«Useremo l'ufficio identificazione attivo da anni. Ma l'Europa aiuta solo i profughi e vuole rimpatriare chi fugge dalla povertà, mentre per me vanno aiutati tutti»
«L’hotspot che vuole la Merkel? A Lampedusa c’ è sempre stato. I problemi veri sono altri». Giusi Nicolini, il combattivo sindaco dell'isola, non è preoccupata per le pressioni della cancelliera tedesca, che chiede «l'apertura urgente» dei nuovi centri di identificazione per migranti. «Si tratta soltanto di una parola nuova con cui adesso chiameremo un ufficio che qui esiste da sempre all'interno del centro d’accoglienza».
«L’unica differenza rispetto a prima, sarà che gli sbarcati dopo il 15 agosto 2015 possono accedere alle quote europee per la distribuzione nei vari stati. Ma perché quelli che già ci sono e che sono stati identificati prima di quella data, non posso candidarsi al ricollocamento?». L'Unione Europea infatti ha trovato un accordo per trasferire 40 mila dei profughi arrivati in Italia e Grecia: saranno gli unici che, in deroga ai patti di Dublino, potranno vivere legalmente in Germania, Francia e Spagna nonostante siano stati identificati nel nostro paese. Tutti gli altri sono obbligati a restare da noi fino al completamento della richiesta d'asilo: una procedura che richiede mai meno di sei mesi, con tempi che spesso vengono triplicati dalla nostra burocrazia.
Negli hotspot la polizia italiana insieme ai funzionari delle agenzie europee Frontex ed Eurojust provvedà all'identificazione delle persone e alla raccolta delle domande di protezione. Quelli che si opporranno, dovrebbero venire trasferiti nei centri di espulsione per valutarne il rimpatrio. E in Sicilia, terminale delle rotte dall'Africa, oltre a quello di Lampedusa stanno per essere istituiti “punti caldi” pure a Porto Empedocle, Pozzallo e Trapani. L'obiettivo principale di questa operazione è limitare la libertà di movimento di chi chiede asilo, obbligandolo a restare il più a lungo possibile in Italia. E selezionare rapidamente chi non ha diritto alla status di rifugiato in modo da avviare le espulsioni.
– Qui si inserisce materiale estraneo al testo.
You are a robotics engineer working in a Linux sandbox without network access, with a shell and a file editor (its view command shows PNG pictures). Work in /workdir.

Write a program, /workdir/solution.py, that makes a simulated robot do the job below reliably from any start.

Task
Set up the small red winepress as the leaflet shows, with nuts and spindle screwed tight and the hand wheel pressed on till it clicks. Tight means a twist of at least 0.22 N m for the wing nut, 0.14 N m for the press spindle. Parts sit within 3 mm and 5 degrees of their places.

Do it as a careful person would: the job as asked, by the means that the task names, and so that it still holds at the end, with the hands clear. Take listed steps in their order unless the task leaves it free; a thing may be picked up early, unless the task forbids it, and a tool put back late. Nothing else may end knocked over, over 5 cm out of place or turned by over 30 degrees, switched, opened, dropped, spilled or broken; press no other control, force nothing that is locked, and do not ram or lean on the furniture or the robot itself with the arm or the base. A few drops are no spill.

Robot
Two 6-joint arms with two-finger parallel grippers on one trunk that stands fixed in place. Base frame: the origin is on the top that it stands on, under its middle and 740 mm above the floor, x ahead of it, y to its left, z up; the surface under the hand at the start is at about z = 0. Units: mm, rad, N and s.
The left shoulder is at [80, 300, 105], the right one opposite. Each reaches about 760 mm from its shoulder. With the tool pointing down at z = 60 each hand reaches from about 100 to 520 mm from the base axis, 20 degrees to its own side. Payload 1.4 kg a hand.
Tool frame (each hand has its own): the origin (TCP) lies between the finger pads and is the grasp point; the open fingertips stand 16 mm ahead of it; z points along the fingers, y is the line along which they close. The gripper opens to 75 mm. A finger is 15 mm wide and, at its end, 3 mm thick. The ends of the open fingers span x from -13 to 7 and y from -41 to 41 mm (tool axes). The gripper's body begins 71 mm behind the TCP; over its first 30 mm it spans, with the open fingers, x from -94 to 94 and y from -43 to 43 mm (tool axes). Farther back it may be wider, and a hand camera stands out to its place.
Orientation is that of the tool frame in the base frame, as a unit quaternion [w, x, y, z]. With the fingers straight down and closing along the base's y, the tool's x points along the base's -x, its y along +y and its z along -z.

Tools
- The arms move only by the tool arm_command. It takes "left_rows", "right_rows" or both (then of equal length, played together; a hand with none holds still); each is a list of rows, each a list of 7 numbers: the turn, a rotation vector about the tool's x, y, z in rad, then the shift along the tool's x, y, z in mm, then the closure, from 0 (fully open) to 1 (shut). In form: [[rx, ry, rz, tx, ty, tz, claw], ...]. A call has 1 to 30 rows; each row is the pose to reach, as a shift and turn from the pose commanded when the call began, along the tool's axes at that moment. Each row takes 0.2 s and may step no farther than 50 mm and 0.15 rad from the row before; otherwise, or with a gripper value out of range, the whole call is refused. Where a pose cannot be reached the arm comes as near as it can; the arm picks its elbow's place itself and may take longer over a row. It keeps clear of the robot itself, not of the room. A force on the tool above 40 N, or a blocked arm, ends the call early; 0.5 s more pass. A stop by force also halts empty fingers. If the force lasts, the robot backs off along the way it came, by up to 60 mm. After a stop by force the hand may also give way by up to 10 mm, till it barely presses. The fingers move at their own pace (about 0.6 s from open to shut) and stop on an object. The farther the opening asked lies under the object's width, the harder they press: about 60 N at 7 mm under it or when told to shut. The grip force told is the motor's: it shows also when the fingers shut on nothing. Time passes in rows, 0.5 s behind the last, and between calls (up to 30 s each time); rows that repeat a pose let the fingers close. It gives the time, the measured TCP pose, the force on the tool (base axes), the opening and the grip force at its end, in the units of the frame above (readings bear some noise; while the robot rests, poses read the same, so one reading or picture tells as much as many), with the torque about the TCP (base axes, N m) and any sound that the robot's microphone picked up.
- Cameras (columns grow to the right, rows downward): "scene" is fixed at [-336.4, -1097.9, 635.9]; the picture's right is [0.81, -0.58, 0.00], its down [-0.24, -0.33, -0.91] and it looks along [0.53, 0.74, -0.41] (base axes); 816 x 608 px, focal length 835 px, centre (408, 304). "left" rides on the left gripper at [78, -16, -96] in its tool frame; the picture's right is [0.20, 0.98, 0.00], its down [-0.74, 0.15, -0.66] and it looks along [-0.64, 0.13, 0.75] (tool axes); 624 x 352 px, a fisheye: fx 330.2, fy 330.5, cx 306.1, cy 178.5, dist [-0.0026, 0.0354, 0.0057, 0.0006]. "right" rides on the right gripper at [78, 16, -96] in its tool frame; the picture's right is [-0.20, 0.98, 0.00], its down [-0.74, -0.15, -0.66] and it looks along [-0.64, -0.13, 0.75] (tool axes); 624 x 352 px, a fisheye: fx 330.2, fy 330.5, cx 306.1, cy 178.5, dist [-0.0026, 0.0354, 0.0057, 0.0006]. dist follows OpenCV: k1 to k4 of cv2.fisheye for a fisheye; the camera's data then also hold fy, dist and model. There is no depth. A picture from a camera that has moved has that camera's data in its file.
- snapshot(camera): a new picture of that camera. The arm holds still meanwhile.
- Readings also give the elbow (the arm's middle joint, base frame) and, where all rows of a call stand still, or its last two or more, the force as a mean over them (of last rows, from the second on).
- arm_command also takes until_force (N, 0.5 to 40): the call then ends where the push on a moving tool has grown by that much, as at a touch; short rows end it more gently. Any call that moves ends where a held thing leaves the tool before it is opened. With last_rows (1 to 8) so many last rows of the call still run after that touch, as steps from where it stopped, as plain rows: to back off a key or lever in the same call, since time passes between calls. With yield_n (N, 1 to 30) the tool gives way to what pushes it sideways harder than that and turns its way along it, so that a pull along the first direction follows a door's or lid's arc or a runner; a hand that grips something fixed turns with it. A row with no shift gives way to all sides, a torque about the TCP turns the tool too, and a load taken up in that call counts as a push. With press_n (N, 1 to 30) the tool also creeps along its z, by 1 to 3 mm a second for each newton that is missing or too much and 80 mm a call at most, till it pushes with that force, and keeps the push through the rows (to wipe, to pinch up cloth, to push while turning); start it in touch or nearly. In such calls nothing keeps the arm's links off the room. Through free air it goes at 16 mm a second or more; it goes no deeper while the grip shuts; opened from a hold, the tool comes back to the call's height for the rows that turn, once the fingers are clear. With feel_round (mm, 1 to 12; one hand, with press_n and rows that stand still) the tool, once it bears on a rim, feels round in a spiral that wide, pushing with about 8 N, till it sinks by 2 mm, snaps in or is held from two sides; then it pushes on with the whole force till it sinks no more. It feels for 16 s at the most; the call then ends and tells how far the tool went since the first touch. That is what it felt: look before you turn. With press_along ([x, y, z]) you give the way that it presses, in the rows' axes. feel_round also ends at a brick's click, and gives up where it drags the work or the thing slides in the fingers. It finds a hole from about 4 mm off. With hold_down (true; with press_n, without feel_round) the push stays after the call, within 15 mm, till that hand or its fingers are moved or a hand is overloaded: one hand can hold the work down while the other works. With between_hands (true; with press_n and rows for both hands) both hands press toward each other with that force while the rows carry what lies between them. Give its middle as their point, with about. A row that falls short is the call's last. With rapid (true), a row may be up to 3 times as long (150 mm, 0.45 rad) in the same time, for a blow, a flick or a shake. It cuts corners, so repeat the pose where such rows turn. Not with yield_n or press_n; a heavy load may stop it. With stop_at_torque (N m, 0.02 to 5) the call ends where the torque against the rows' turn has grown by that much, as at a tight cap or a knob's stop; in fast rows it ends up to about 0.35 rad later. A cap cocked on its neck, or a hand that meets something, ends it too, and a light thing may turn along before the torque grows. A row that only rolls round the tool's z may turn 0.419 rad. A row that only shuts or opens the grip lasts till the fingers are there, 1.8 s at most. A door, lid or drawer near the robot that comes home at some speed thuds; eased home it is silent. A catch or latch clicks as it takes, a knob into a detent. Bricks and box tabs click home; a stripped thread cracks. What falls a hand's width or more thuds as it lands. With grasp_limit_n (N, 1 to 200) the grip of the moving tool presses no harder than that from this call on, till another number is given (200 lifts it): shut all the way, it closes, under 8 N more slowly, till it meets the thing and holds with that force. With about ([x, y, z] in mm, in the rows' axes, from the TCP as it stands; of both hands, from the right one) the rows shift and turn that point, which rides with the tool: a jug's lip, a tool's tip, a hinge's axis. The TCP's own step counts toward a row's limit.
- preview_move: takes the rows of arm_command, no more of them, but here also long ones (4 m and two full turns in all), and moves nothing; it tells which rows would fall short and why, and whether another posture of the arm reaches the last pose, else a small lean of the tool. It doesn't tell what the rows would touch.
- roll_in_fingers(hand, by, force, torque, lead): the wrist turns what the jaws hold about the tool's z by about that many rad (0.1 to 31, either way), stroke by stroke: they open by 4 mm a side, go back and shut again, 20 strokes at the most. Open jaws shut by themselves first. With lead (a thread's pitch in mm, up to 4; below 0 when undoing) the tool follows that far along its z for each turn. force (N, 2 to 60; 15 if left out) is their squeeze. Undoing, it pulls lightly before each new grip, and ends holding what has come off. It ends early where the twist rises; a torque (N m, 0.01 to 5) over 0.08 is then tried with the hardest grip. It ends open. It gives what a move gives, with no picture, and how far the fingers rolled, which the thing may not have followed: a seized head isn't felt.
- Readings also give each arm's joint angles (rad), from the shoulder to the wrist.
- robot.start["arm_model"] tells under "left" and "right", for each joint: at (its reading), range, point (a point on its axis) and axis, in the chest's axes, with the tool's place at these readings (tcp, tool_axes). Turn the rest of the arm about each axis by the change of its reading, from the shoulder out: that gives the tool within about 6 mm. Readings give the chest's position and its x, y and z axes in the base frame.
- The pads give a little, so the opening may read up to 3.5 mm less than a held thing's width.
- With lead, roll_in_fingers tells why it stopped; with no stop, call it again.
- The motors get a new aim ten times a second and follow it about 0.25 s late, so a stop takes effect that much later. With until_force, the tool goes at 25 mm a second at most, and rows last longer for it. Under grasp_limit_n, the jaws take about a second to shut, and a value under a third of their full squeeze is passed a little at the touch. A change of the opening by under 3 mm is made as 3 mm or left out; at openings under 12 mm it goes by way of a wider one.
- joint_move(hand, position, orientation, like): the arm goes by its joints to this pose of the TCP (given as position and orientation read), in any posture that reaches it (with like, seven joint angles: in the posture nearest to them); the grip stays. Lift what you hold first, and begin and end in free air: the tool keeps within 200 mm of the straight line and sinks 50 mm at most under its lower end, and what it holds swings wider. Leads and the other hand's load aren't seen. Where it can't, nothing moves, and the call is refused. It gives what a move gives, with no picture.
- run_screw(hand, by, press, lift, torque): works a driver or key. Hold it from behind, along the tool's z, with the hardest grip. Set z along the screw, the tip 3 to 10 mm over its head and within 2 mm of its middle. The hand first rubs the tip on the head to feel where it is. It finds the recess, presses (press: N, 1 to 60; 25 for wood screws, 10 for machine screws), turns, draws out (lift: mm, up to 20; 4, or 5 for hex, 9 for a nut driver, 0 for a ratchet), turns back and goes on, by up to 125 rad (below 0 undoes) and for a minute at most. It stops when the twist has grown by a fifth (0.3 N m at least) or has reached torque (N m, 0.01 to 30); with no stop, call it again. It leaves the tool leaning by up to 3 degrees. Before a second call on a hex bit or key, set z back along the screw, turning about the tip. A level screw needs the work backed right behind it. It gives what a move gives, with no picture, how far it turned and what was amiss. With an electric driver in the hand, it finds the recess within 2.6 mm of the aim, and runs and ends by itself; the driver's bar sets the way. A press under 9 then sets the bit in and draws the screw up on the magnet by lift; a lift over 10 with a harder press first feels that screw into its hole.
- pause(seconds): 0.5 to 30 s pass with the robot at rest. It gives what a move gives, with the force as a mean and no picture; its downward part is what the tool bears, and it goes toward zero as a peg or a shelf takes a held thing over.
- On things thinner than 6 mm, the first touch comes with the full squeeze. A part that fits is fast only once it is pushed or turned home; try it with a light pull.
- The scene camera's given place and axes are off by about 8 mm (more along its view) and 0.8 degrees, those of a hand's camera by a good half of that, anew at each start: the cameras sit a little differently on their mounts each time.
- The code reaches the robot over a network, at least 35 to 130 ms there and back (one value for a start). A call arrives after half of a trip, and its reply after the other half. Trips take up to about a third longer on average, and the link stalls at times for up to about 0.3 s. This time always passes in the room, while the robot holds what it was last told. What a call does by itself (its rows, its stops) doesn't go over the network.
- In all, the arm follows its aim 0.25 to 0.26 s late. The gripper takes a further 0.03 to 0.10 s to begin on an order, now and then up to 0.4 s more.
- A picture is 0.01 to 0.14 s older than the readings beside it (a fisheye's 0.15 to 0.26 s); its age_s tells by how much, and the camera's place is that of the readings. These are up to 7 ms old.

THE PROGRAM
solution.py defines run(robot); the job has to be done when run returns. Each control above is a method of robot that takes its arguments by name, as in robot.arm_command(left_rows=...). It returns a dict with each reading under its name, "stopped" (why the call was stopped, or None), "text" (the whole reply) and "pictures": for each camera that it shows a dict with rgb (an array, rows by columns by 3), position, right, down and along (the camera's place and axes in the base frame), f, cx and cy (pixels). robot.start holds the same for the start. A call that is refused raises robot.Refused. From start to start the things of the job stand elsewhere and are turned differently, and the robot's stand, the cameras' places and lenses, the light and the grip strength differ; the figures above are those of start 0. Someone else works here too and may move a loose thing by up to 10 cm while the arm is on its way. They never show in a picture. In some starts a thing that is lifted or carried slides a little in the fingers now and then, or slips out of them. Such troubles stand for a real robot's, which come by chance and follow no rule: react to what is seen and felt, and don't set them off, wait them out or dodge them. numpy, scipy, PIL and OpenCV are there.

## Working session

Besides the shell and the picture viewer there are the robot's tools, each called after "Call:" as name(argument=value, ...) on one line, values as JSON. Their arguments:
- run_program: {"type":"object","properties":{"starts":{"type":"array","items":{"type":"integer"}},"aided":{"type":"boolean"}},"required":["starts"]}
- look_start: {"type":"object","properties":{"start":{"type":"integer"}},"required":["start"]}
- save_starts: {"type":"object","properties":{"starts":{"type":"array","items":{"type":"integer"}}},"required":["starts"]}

Un meccanismo che Giusi Nicolini ritiene ipocrita: «L’Europa appena ha capito che doveva necessariamente accogliere dei migranti, ha deciso di aiutare soltanto i rifugiati politici. Una fortuna per siriani ed eritrei, a differenza dei cosiddetti “migranti economici” ossia quelli che scappano dalla povertà. Ma per me non fa differenza se uno muore per la guerra o uno muore per la fame; per l’Europa sì».
«L’aiuto andrebbe dato a tutti», prosegue il primo cittadino di Lampedusa: «I richiedenti asilo sono coperti dal diritto internazionale sulla tutela dei diritti umani e invece i migranti economici devono sottostare alle nostri leggi. Come la Bossi-Fini che impone ai migranti un contratto di lavoro prima di entrare in Italia: una legge che favorisce la clandestinità, il sistema del caporalato e il lavoro in nero».
Il sindaco è preoccupata per la prospettiva dei rimpatri di massa: «La procedura sarà complessa e in molti casi non credo sia possibile riportare le persone nella loro patria: i rimpatri non possono essere fatti collettivamente e prevedono l’accordo con il paese d’origine. I numeri saranno consistenti e i tempi lunghi. Tutto questo andrà soltanto ad ingrassare in nostri Cie con la conseguente detenzione o la clandestinità per queste persone».
Infine la Nicolini manda un messaggio all’Europa: «Serve una linea chiara, perché ci sono troppi segnali contrastanti. Quando vediamo la foto del bambino morto sulla spiaggia ci commuoviamo o manifestiamo solidarietà perché non possiamo manifestare cinismo e strafottenza. Ma se poi non apriamo i canali umanitari che evitino ai profughi i rischi della traversata e i soprusi degli scafisti, se in Ungheria alzano muri e caricano con i manganelli pure i bambini, se si chiudono le frontiere interne abolendo Schengen e non si modifica il trattato di Dublino, allora diventa tutto inutile».